DronePort model with the landed Iris drone.

The proposed toolchain is based on three prerequisites. The first one is the Gazebo simulator, for which whole simulation extensions are developed. The second one is the PX4 open-source autopilot, and the third one is the Gazebo software in the loop components called the PX4-SITL_Gazebo plugin suite. In particular, the DronePort plugin is based on the mavlink_interface plugin and GPS plugin. The first one enables DronePort to communicate through the MAVlink protocol. The other one is used to enable DronePort to emulate and broadcast its GPS coordinates through the MAVLink protocol to other simulation parts.

The simulation using our toolchain can be based either on Gazebo only or on Gazebo with Robot operating system (ROS) support. Both options are possible thanks to the use of the MAVLink communication protocol. Therefore, in the first case, the developer can communicate with DronePort using an arbitrary MAVLink communication protocol library. As an example, a python library called pymavlink can be mentioned. Examples of cover movement and battery status messages are implemented using this library.

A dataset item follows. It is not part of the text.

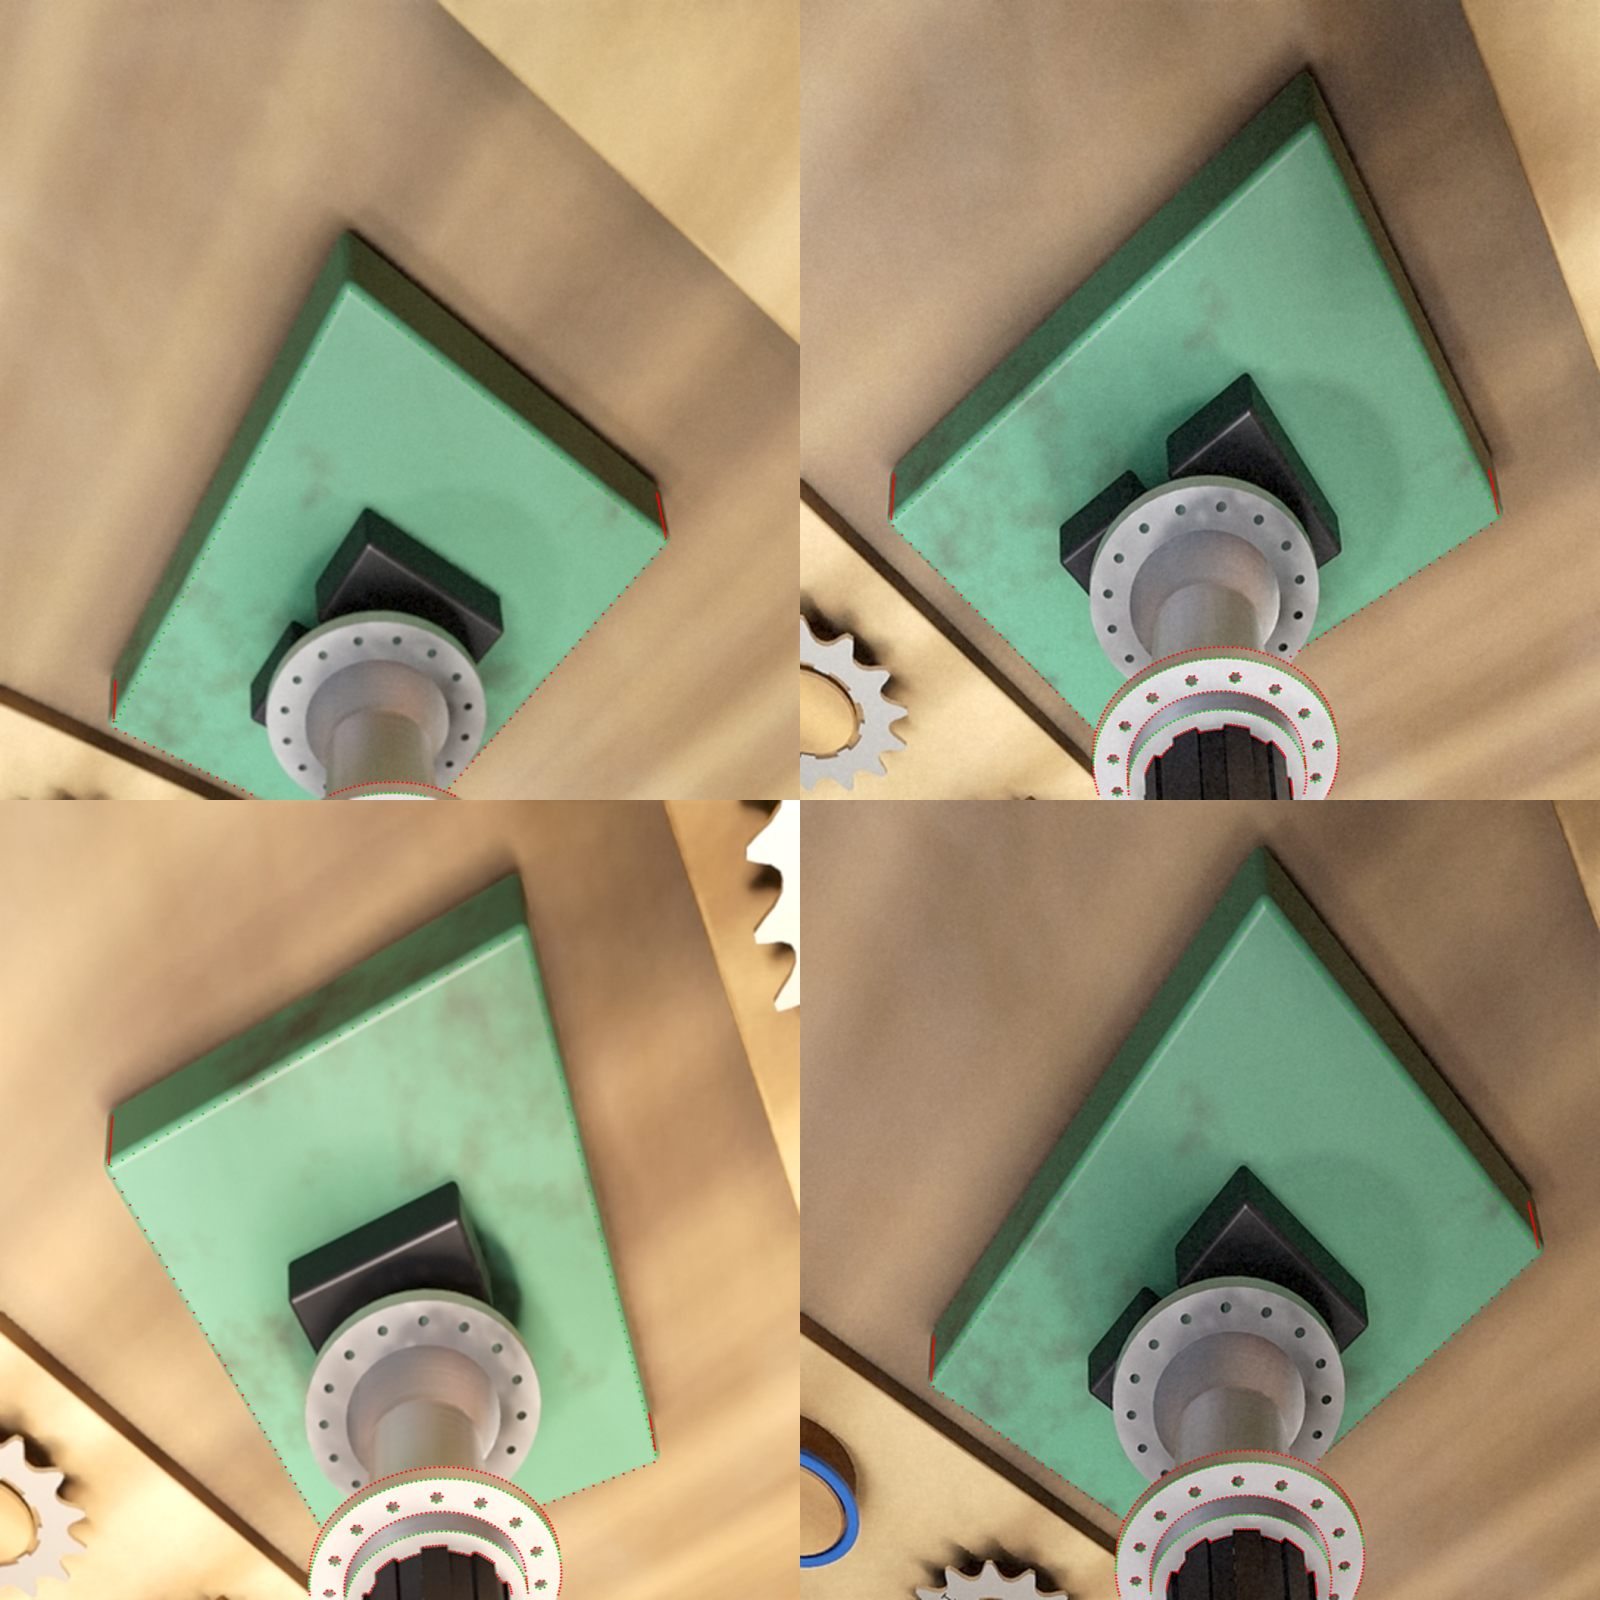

It was mentioned that the second case is to use the ROS framework to communicate with the simulation of the DronePort device. MAVROS library is needed as it is a ROS implementation of the MAVLink communication protocol.

The simulation should be connected to DronePort control software which is, in our case, implemented in RexyGen software. But it can be implemented in arbitrary technology, again with the only condition of using the MAVLink communication protocol. The control software also sends information about the battery refuelling process. Thus, the Gazebo plugin is used only to visualize the battery refuelling process. It is advantageous because the developer can implement its refuelling process. In more detail, it can have different types of refuelling curves – e.g., linear, quadratic, etc. The interoperability graph is shown in Figure 4.

Interoperability with other C4D tools

GDE can be extended by Paparazzi UAV autopilot to simulate other than PX4 autopilot which is currently used. Moreover, the precision landing developer by Sherpa can be used with GDE in the simulation environment.

Gazebo DronePort Extensions simulation scheme

References

[1] Severa, O., Bouček, Z., Neduchal, P., Bláha, L., Myslivec, T., & Flidr, M. (2022). Droneport: From Concept To Simulation. In System Engineering for constrained embedded systems (pp. 33-38).

[2] Bouček, Z., Neduchal, P., & Flídr, M. (2021, September). DronePort: Smart Drone Battery Management System. In International Conference on Interactive Collaborative Robotics (pp. 14-26). Springer, Cham.

[3] Bláha, L., Severa, O., Barták, P., Myslivec, T., Jáger, A., & Reitinger, J. (2022, August). Droneport: From Concept To Prototype. In 2022 26th International Conference on Methods and Models in Automation and Robotics (MMAR) (pp. 134-139). IEEE.